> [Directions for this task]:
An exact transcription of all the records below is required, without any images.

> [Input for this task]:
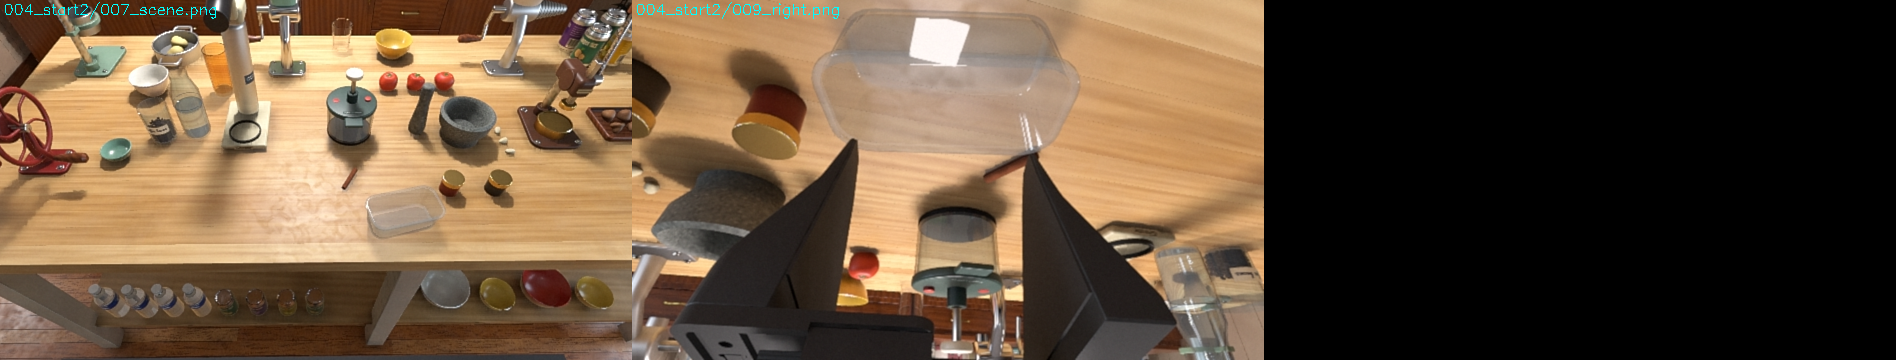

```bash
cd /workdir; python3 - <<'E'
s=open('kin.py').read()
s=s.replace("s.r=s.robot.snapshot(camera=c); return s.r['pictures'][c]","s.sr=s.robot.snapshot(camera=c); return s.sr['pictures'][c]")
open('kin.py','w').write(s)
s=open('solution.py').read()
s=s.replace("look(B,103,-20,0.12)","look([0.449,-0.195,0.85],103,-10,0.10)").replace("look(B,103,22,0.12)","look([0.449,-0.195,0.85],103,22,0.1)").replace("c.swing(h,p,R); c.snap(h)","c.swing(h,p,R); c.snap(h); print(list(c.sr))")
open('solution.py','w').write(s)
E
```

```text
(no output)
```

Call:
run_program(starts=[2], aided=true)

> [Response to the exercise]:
```bash
cd /workdir; python3 - <<'E'
s=open('kin.py').read()
s=s.replace("s.r=s.robot.snapshot(camera=c); return s.r['pictures'][c]","s.sr=s.robot.snapshot(camera=c); return s.sr['pictures'][c]")
open('kin.py','w').write(s)
s=open('solution.py').read()
s=s.replace("look(B,103,-20,0.12)","look([0.449,-0.195,0.85],103,-10,0.10)").replace("look(B,103,22,0.12)","look([0.449,-0.195,0.85],103,22,0.1)").replace("c.swing(h,p,R); c.snap(h)","c.swing(h,p,R); c.snap(h); print(list(c.sr))")
open('solution.py','w').write(s)
E
```

```text
(no output)
```

Call:
run_program(starts=[2], aided=true)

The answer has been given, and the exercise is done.